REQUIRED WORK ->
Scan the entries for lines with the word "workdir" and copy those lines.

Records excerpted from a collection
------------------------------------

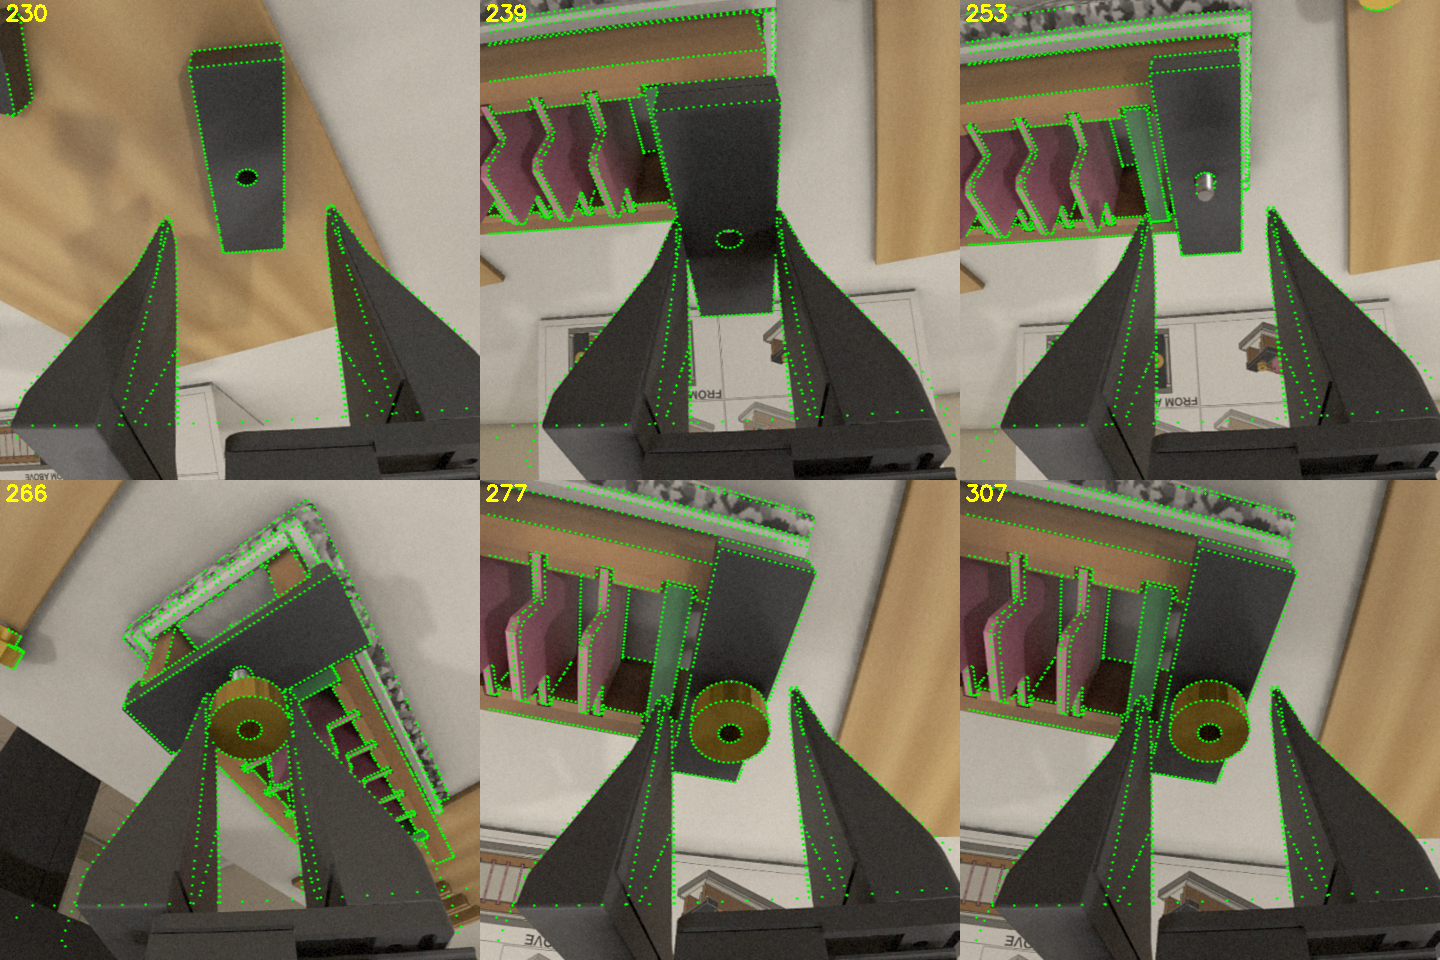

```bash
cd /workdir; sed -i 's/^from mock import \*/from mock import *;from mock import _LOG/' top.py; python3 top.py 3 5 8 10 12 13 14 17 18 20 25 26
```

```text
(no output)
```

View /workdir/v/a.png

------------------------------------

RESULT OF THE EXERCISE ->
cd /workdir; sed -i 's/^from mock import \*/from mock import *;from mock import _LOG/' top.py; python3 top.py 3 5 8 10 12 13 14 17 18 20 25 26
View /workdir/v/a.png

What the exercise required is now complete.